Właściwie 20 rocznica Lord of the Dance przypadała w ubiegłym roku: widowisko miało swoje przedpremierowe pokazy od 28 czerwca do 1 lipca 1996 w Point Theatre w Dublinie, zaś oficjalna premiera odbyła się 2 lipca. Jednak światowy sukces nastąpił w marcu 1997 roku, kiedy to widowisko uświetniło ceremonię rozdania Oscarów. Już w listopadzie tego samego roku pomysłodawca, Michael Flatley rozpoczął formowanie oddzielnych zespołów, którym zaplanowano tournée po Europie i Ameryce Północnej.
Michael Flatley jest nazywany królem irlandzkiego tańca. To amerykański tancerz i choreograf, który nie boi się łamać zasad. Sprzeciwiając się tradycji, wprowadził do swoich układów choreografię dla górnych partii ciała. Całkowicie zmieniło to dotychczasowe oblicze tańca irlandzkiego, zdobywając jednocześnie uznanie na całym świecie. Artysta był wielokrotnie honorowany prestiżowymi nagrodami tanecznymi. W 1991 roku został utytułowany przez prezydenta Ronalda Regana SKARBEM NARODOWYM. Potrafi wykonać 35 stepów na sekundę, za co został wpisany do księgi rekordów Guinnessa jako „najszybsze stopy świata”!

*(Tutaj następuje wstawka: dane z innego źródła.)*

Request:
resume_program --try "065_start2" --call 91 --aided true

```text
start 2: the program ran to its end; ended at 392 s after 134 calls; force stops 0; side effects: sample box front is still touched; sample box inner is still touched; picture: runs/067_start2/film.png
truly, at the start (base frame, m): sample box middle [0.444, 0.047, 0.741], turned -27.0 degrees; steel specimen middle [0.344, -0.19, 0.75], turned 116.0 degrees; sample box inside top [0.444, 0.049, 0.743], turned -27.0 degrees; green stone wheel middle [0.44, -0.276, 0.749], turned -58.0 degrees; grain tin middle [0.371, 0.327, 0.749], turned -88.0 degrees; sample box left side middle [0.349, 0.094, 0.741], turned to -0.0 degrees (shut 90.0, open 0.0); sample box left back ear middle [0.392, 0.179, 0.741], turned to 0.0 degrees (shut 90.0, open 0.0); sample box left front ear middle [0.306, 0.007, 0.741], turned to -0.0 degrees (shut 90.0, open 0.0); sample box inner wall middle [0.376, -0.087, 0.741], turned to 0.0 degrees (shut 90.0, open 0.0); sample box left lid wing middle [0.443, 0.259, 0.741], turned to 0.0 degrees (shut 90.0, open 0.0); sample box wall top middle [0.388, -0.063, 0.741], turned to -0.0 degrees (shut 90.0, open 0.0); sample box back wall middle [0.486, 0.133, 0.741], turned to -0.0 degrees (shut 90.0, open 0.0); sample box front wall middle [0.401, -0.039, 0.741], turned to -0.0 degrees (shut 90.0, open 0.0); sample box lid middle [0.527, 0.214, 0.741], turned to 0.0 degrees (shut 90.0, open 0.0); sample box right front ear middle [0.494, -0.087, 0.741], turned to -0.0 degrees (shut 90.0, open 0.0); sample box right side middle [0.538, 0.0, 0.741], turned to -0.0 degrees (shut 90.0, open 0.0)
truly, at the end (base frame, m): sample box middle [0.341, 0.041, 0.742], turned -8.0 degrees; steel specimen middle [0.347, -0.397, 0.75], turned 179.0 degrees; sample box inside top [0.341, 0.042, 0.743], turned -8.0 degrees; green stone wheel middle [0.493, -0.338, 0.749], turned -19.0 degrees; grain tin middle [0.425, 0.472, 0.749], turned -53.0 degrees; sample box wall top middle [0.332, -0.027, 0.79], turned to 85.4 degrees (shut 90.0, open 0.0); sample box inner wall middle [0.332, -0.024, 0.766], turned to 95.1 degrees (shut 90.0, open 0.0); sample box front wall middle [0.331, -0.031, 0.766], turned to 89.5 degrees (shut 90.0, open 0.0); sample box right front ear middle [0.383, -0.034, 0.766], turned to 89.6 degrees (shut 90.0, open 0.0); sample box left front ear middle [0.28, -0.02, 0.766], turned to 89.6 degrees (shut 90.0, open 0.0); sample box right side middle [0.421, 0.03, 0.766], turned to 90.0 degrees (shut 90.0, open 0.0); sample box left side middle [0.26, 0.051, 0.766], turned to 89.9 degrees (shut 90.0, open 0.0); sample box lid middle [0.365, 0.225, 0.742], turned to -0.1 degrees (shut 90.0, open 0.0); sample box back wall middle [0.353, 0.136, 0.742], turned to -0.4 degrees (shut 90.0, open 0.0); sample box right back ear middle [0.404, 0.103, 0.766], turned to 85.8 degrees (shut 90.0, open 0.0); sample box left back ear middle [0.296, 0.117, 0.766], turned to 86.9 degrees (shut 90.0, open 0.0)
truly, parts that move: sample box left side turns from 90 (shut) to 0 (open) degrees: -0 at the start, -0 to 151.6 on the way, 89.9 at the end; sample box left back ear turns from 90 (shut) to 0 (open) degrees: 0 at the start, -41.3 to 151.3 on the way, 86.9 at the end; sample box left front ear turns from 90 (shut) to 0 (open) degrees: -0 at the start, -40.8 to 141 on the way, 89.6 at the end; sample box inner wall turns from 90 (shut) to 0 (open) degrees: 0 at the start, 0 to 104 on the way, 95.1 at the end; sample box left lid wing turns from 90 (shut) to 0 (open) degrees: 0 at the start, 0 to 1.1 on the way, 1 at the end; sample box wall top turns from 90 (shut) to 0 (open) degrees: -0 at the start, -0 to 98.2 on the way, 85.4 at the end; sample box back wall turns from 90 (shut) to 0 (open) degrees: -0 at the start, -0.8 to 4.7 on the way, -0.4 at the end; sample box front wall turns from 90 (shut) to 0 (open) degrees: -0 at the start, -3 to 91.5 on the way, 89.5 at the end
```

Spektakl Lord of the Dance – to piękna historia opowiedziana za pomocą tańca. Jej korzenie sięgają irlandzkiego folkloru. Mały Duch podróżuje w czasie, aby pomóc Panu Tańca chronić swój lud od ataków Don Dorcha, Pana Ciemności. Bitwy i starcia przeplatają się z wątkiem miłosnym, pełnym wzlotów i upadków, namiętności i dramaturgii, a wszystko to w rytm dynamicznej, celtyckiej muzyki.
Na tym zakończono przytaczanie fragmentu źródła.